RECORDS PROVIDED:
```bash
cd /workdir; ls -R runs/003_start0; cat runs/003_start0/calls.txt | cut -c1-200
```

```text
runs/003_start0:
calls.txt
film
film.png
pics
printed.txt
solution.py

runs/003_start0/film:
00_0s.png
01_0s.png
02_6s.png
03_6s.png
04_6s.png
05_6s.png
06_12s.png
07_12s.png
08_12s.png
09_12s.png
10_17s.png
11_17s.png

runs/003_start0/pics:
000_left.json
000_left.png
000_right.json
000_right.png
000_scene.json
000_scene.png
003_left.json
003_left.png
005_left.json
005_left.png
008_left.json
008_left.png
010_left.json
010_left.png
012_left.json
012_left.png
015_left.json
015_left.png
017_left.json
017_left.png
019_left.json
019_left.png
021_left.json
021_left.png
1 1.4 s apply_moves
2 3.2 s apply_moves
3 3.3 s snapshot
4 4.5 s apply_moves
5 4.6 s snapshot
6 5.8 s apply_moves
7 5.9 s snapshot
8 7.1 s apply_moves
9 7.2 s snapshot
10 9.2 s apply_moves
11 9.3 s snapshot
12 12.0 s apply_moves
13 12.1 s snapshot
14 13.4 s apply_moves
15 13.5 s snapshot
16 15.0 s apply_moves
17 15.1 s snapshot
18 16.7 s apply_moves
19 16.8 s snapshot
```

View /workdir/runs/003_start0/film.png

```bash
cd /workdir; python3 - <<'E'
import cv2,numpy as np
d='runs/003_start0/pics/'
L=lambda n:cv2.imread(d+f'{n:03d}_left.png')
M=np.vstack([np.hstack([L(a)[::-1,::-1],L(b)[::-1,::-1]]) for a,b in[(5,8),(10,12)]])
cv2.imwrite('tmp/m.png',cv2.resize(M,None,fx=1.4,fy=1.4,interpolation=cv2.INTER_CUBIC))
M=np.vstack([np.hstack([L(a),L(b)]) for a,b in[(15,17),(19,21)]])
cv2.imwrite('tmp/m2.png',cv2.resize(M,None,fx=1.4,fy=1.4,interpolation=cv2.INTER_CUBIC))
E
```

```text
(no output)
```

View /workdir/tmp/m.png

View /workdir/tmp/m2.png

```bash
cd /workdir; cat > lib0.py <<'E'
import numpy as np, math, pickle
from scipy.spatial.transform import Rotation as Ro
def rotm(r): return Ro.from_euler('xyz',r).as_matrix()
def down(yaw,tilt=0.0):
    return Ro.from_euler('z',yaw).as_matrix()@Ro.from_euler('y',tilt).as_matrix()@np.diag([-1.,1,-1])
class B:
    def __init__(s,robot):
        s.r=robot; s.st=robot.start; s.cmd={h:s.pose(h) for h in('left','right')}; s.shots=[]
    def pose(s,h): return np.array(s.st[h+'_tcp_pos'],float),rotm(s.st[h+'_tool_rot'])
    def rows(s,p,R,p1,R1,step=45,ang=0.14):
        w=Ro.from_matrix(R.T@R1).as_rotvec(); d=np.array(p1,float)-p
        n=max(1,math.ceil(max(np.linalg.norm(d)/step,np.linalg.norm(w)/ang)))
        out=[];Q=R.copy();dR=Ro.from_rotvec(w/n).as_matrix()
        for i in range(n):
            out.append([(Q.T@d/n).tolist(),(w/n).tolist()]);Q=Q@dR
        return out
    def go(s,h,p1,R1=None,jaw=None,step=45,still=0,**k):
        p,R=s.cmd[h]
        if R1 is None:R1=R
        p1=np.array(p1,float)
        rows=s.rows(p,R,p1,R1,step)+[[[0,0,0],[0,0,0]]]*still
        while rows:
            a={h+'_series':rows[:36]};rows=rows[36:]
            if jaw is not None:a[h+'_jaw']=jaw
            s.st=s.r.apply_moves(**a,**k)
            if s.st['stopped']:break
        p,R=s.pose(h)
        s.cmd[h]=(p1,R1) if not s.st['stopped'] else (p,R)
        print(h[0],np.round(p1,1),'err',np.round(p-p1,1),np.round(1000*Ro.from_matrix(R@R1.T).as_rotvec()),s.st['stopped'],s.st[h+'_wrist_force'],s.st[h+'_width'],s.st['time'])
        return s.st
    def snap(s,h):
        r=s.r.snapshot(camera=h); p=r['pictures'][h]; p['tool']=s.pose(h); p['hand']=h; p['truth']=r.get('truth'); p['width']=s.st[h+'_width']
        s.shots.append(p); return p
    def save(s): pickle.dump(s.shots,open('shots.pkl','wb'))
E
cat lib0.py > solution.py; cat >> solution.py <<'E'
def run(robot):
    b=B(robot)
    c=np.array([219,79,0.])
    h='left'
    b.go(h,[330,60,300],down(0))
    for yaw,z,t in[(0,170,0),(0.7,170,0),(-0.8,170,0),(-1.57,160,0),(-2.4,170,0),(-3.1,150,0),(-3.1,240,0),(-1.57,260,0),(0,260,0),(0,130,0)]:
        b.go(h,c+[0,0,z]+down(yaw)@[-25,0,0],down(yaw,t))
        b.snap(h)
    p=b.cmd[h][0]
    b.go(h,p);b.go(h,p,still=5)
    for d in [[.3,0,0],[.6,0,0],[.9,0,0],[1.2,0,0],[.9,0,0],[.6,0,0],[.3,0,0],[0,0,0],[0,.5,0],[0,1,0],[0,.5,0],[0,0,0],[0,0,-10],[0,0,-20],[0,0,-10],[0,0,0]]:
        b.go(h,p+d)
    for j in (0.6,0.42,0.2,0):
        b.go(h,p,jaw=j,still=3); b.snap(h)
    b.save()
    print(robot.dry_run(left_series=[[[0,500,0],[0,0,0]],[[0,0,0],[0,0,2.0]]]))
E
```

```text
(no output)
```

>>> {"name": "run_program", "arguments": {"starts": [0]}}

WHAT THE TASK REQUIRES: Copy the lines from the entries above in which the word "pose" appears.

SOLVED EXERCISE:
        s.r=robot; s.st=robot.start; s.cmd={h:s.pose(h) for h in('left','right')}; s.shots=[]
    def pose(s,h): return np.array(s.st[h+'_tcp_pos'],float),rotm(s.st[h+'_tool_rot'])
        p,R=s.pose(h)
        r=s.r.snapshot(camera=h); p=r['pictures'][h]; p['tool']=s.pose(h); p['hand']=h; p['truth']=r.get('truth'); p['width']=s.st[h+'_width']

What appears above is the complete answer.